Tuong wrote that McEnroe "has demonstrated deep remorse and has taken full accountability for her actions" and "recognizes the harm she caused to the victim, the court, and the justice system and places full responsibility on herself."

McEnroe "was facing extreme stress in her personal life with the death of her former spouse in 2020 and solely caring for a now-adult special needs son," Tuong said.

She was formerly married to Paul McEnroe, a longtime Star Tribune reporter who died in 2020 after a battle with cancer. He was 69.

Tuong also cited McEnroe's unaddressed trauma from her work as a prosecutor, particularly working with child rape victims, and workload stress.

"While extreme stress would normally not mitigate dishonest conduct, in this case it was a factor giving rise to the misconduct. [McEnroe] has since sought help from a mental health professional and is seeking treatment to address these issues. [McEnroe] has reflected on her conduct, recognizes the root cause of it and has taken steps to address the underlying issue."

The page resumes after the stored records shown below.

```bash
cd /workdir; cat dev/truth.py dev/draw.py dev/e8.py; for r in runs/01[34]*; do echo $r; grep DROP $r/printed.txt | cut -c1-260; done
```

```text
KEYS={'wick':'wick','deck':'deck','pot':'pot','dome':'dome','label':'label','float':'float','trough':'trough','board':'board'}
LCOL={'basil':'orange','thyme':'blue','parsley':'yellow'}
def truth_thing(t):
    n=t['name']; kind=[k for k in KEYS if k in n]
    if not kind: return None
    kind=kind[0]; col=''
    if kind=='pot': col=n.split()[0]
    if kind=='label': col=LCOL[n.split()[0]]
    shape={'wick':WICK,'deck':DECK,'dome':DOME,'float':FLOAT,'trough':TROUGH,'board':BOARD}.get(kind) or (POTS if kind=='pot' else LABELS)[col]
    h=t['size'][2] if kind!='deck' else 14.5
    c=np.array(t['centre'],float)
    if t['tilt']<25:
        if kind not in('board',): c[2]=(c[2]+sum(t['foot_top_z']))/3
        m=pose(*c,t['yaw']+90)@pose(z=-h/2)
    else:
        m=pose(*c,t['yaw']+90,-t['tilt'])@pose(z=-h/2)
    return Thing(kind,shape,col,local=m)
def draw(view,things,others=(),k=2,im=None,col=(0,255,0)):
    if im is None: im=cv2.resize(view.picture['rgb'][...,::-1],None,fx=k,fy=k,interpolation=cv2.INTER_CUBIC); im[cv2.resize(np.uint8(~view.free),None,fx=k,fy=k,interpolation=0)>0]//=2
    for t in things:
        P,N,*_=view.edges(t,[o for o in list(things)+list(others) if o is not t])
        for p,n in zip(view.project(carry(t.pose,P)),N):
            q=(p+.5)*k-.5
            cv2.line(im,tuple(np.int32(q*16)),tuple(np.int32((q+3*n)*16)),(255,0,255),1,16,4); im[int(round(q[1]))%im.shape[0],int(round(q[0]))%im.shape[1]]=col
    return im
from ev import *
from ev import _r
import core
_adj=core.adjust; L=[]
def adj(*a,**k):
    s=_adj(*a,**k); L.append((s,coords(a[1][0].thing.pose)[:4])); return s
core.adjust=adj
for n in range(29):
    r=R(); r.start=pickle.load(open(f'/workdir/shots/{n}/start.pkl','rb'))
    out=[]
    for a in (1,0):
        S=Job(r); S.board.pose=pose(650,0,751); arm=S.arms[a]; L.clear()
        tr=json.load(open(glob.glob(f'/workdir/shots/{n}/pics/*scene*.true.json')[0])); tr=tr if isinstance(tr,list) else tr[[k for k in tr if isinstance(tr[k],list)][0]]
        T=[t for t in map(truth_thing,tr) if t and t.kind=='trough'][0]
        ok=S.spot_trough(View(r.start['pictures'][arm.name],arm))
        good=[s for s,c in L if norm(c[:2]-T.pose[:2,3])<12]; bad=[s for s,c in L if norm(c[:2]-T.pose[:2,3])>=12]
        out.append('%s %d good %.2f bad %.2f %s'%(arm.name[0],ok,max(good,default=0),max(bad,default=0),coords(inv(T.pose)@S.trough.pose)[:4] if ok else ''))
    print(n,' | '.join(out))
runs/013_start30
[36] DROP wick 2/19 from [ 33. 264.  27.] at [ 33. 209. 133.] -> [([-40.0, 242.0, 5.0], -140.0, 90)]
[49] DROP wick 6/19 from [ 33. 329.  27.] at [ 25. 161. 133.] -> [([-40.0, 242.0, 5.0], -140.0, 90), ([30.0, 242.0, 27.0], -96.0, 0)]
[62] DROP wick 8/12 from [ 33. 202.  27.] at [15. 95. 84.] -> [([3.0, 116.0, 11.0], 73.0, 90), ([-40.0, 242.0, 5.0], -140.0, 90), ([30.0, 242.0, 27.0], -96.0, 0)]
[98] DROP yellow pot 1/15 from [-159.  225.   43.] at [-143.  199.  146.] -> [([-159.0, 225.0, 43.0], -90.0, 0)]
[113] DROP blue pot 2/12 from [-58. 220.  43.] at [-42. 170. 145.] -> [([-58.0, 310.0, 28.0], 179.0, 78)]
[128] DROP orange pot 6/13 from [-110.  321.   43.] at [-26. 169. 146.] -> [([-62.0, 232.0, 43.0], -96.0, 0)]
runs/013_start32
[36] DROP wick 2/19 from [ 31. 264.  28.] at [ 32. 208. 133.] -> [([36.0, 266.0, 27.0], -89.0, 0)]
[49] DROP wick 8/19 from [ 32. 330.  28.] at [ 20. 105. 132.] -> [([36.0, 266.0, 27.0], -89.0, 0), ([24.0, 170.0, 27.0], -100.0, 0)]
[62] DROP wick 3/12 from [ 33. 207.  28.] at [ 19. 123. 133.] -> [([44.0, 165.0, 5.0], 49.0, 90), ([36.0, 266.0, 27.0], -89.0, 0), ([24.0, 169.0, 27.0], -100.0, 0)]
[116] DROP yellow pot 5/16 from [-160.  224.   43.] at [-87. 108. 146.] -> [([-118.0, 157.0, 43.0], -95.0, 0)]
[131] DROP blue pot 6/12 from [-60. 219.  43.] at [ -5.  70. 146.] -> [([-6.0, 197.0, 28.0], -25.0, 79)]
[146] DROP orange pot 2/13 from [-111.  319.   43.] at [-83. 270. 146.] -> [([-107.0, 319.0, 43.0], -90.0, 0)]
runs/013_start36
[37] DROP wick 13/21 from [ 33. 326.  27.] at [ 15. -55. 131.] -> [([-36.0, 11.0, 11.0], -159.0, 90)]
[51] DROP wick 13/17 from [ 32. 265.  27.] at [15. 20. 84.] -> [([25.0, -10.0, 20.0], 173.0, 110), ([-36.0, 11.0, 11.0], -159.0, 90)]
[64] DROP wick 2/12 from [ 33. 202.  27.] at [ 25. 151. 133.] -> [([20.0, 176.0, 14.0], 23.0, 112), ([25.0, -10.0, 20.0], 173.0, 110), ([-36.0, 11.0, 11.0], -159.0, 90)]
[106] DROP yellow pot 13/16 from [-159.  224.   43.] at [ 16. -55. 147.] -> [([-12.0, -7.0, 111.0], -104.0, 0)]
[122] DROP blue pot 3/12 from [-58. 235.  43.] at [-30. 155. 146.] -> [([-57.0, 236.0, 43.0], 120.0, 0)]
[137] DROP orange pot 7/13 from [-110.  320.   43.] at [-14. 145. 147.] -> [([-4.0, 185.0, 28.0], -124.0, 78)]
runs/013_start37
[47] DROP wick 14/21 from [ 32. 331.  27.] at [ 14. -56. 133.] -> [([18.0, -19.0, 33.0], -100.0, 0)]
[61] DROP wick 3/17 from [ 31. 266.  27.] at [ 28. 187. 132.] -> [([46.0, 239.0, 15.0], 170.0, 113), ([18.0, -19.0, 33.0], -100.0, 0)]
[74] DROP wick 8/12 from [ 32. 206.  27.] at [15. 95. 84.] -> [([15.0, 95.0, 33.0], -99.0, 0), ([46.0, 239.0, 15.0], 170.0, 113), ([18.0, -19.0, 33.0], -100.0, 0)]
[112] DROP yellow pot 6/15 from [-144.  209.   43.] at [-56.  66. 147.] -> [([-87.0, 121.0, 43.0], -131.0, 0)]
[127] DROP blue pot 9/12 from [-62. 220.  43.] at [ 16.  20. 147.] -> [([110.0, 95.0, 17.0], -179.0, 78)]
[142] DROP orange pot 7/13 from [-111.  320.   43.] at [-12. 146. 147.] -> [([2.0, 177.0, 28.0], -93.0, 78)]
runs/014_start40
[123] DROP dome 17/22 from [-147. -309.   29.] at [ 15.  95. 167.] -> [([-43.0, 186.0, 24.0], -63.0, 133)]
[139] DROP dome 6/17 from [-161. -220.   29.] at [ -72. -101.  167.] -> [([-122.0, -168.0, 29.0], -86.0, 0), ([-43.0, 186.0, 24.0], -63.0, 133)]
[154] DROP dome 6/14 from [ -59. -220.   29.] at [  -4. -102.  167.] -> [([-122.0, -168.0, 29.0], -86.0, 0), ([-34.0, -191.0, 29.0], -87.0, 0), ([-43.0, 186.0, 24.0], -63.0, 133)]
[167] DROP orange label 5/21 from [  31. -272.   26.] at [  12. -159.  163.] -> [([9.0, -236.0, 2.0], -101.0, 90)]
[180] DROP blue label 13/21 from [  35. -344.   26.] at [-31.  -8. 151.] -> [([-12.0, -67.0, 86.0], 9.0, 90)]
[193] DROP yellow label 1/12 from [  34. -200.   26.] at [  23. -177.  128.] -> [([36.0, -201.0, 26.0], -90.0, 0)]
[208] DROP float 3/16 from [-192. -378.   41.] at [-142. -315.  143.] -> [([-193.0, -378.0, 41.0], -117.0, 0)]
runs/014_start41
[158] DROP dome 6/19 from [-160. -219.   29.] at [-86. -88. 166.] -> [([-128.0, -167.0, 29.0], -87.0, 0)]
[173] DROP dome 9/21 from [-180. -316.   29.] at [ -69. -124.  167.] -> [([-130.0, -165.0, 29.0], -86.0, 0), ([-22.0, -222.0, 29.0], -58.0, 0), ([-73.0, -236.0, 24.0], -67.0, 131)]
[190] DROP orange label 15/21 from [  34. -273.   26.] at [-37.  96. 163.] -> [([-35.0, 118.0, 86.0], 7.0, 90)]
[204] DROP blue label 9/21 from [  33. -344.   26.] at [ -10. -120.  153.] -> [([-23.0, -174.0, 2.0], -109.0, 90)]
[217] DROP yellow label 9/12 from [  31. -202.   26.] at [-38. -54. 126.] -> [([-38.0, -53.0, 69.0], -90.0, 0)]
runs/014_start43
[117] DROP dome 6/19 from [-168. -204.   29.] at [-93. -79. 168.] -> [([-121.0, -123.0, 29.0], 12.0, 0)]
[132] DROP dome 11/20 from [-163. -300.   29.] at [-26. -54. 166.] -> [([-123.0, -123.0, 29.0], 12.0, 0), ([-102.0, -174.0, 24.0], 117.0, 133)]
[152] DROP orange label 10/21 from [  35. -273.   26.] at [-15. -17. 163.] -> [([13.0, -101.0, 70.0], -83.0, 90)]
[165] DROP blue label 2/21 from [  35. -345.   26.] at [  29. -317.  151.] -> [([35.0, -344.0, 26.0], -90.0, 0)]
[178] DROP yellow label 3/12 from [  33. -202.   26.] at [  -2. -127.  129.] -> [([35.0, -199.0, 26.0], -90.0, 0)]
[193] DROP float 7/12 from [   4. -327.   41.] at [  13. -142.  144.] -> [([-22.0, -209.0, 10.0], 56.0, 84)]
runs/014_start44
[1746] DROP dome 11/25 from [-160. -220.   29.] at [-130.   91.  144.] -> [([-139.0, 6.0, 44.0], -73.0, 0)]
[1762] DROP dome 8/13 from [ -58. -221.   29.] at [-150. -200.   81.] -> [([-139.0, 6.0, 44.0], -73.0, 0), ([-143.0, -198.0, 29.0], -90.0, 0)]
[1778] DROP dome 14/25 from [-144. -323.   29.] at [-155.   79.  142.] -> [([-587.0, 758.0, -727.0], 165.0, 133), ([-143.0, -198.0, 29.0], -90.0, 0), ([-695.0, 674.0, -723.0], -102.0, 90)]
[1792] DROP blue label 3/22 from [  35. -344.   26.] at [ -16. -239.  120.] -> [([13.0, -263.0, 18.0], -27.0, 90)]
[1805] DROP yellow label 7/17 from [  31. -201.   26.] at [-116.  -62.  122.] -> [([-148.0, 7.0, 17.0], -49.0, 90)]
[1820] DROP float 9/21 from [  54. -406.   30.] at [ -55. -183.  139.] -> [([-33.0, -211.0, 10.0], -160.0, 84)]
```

Yet, Tuong said that McEnroe's false statement "had no bearing on the case, nor did it have substantive value. Indeed, [McEnroe] cannot explain why she made the false statement, other than to reflect on the extreme pressure she was facing at the time."

Tuong said the misconduct resulted in a dismissal on the motion of the Hennepin County Attorney's Office.

An earlier version of this story incorrectly stated the official from the Office of Lawyers Professional Responsibility who wrote the stipulation and suspension decision. Director Susan Humiston recused herself from McEnroe's case, and deputy director Binh Tuong oversaw it instead.